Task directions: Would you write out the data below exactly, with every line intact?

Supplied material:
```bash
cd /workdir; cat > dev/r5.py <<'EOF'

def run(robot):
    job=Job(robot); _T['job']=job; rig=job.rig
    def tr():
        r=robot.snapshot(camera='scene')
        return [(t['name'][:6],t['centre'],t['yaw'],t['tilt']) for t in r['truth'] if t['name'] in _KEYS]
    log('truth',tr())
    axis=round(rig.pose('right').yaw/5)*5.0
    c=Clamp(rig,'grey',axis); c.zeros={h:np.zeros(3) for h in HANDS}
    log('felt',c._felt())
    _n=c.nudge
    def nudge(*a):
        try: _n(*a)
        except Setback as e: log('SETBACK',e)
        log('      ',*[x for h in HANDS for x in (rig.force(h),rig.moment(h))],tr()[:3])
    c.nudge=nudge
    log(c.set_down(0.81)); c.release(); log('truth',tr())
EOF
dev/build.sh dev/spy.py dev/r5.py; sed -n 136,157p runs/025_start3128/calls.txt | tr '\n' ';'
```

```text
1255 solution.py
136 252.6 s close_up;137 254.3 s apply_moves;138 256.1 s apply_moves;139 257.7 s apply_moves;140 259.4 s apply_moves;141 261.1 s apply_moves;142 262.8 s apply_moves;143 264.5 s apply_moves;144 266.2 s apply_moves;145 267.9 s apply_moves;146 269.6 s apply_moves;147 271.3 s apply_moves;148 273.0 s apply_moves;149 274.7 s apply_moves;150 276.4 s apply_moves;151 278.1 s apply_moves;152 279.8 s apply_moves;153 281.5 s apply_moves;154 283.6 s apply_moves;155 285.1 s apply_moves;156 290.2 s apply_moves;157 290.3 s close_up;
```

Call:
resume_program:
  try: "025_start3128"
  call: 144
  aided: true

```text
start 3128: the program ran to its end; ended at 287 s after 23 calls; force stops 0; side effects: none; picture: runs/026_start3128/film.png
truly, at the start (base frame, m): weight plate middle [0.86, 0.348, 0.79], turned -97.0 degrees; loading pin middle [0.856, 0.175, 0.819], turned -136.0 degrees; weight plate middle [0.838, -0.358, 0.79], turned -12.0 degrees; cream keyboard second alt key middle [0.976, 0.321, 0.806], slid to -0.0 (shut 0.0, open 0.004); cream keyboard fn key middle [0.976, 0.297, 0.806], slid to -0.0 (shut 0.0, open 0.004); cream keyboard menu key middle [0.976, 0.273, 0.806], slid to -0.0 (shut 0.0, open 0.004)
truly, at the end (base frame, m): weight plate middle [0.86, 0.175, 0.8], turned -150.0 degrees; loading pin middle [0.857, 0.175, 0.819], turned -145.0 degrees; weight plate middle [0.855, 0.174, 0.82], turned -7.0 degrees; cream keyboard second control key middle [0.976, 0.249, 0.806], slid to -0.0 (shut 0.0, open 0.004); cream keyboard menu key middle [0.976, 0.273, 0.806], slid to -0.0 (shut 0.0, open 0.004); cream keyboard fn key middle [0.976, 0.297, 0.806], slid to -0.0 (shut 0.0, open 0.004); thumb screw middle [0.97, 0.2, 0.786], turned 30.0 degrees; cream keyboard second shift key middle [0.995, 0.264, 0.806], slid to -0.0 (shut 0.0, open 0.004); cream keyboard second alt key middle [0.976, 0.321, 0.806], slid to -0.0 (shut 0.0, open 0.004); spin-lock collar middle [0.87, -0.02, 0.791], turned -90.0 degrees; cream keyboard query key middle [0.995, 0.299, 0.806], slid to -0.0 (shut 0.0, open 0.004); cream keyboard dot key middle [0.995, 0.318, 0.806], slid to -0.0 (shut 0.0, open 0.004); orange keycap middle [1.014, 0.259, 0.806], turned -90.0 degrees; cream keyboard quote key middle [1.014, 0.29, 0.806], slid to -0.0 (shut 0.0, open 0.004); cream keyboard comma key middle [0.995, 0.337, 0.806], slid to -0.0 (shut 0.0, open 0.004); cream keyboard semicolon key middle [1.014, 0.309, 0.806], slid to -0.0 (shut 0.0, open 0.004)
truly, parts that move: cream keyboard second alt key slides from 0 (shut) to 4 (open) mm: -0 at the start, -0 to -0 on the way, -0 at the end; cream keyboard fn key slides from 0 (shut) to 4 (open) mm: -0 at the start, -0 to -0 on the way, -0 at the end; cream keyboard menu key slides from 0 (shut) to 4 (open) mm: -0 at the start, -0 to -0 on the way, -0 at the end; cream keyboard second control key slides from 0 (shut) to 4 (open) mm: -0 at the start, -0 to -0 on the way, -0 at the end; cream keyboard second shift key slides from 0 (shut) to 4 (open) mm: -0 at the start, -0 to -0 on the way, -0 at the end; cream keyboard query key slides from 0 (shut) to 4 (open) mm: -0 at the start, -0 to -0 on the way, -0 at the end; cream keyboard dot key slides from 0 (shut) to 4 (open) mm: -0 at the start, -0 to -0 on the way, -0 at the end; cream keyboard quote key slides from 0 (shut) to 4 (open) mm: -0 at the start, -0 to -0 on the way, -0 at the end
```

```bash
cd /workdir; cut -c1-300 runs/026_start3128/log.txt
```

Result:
```bash
cd /workdir; cat > dev/r5.py <<'EOF'

def run(robot):
    job=Job(robot); _T['job']=job; rig=job.rig
    def tr():
        r=robot.snapshot(camera='scene')
        return [(t['name'][:6],t['centre'],t['yaw'],t['tilt']) for t in r['truth'] if t['name'] in _KEYS]
    log('truth',tr())
    axis=round(rig.pose('right').yaw/5)*5.0
    c=Clamp(rig,'grey',axis); c.zeros={h:np.zeros(3) for h in HANDS}
    log('felt',c._felt())
    _n=c.nudge
    def nudge(*a):
        try: _n(*a)
        except Setback as e: log('SETBACK',e)
        log('      ',*[x for h in HANDS for x in (rig.force(h),rig.moment(h))],tr()[:3])
    c.nudge=nudge
    log(c.set_down(0.81)); c.release(); log('truth',tr())
EOF
dev/build.sh dev/spy.py dev/r5.py; sed -n 136,157p runs/025_start3128/calls.txt | tr '\n' ';'
```

```text
1255 solution.py
136 252.6 s close_up;137 254.3 s apply_moves;138 256.1 s apply_moves;139 257.7 s apply_moves;140 259.4 s apply_moves;141 261.1 s apply_moves;142 262.8 s apply_moves;143 264.5 s apply_moves;144 266.2 s apply_moves;145 267.9 s apply_moves;146 269.6 s apply_moves;147 271.3 s apply_moves;148 273.0 s apply_moves;149 274.7 s apply_moves;150 276.4 s apply_moves;151 278.1 s apply_moves;152 279.8 s apply_moves;153 281.5 s apply_moves;154 283.6 s apply_moves;155 285.1 s apply_moves;156 290.2 s apply_moves;157 290.3 s close_up;
```

Call:
resume_program:
  try: "025_start3128"
  call: 144
  aided: true

```text
start 3128: the program ran to its end; ended at 287 s after 23 calls; force stops 0; side effects: none; picture: runs/026_start3128/film.png
truly, at the start (base frame, m): weight plate middle [0.86, 0.348, 0.79], turned -97.0 degrees; loading pin middle [0.856, 0.175, 0.819], turned -136.0 degrees; weight plate middle [0.838, -0.358, 0.79], turned -12.0 degrees; cream keyboard second alt key middle [0.976, 0.321, 0.806], slid to -0.0 (shut 0.0, open 0.004); cream keyboard fn key middle [0.976, 0.297, 0.806], slid to -0.0 (shut 0.0, open 0.004); cream keyboard menu key middle [0.976, 0.273, 0.806], slid to -0.0 (shut 0.0, open 0.004)
truly, at the end (base frame, m): weight plate middle [0.86, 0.175, 0.8], turned -150.0 degrees; loading pin middle [0.857, 0.175, 0.819], turned -145.0 degrees; weight plate middle [0.855, 0.174, 0.82], turned -7.0 degrees; cream keyboard second control key middle [0.976, 0.249, 0.806], slid to -0.0 (shut 0.0, open 0.004); cream keyboard menu key middle [0.976, 0.273, 0.806], slid to -0.0 (shut 0.0, open 0.004); cream keyboard fn key middle [0.976, 0.297, 0.806], slid to -0.0 (shut 0.0, open 0.004); thumb screw middle [0.97, 0.2, 0.786], turned 30.0 degrees; cream keyboard second shift key middle [0.995, 0.264, 0.806], slid to -0.0 (shut 0.0, open 0.004); cream keyboard second alt key middle [0.976, 0.321, 0.806], slid to -0.0 (shut 0.0, open 0.004); spin-lock collar middle [0.87, -0.02, 0.791], turned -90.0 degrees; cream keyboard query key middle [0.995, 0.299, 0.806], slid to -0.0 (shut 0.0, open 0.004); cream keyboard dot key middle [0.995, 0.318, 0.806], slid to -0.0 (shut 0.0, open 0.004); orange keycap middle [1.014, 0.259, 0.806], turned -90.0 degrees; cream keyboard quote key middle [1.014, 0.29, 0.806], slid to -0.0 (shut 0.0, open 0.004); cream keyboard comma key middle [0.995, 0.337, 0.806], slid to -0.0 (shut 0.0, open 0.004); cream keyboard semicolon key middle [1.014, 0.309, 0.806], slid to -0.0 (shut 0.0, open 0.004)
truly, parts that move: cream keyboard second alt key slides from 0 (shut) to 4 (open) mm: -0 at the start, -0 to -0 on the way, -0 at the end; cream keyboard fn key slides from 0 (shut) to 4 (open) mm: -0 at the start, -0 to -0 on the way, -0 at the end; cream keyboard menu key slides from 0 (shut) to 4 (open) mm: -0 at the start, -0 to -0 on the way, -0 at the end; cream keyboard second control key slides from 0 (shut) to 4 (open) mm: -0 at the start, -0 to -0 on the way, -0 at the end; cream keyboard second shift key slides from 0 (shut) to 4 (open) mm: -0 at the start, -0 to -0 on the way, -0 at the end; cream keyboard query key slides from 0 (shut) to 4 (open) mm: -0 at the start, -0 to -0 on the way, -0 at the end; cream keyboard dot key slides from 0 (shut) to 4 (open) mm: -0 at the start, -0 to -0 on the way, -0 at the end; cream keyboard quote key slides from 0 (shut) to 4 (open) mm: -0 at the start, -0 to -0 on the way, -0 at the end
```

```bash
cd /workdir; cut -c1-300 runs/026_start3128/log.txt
```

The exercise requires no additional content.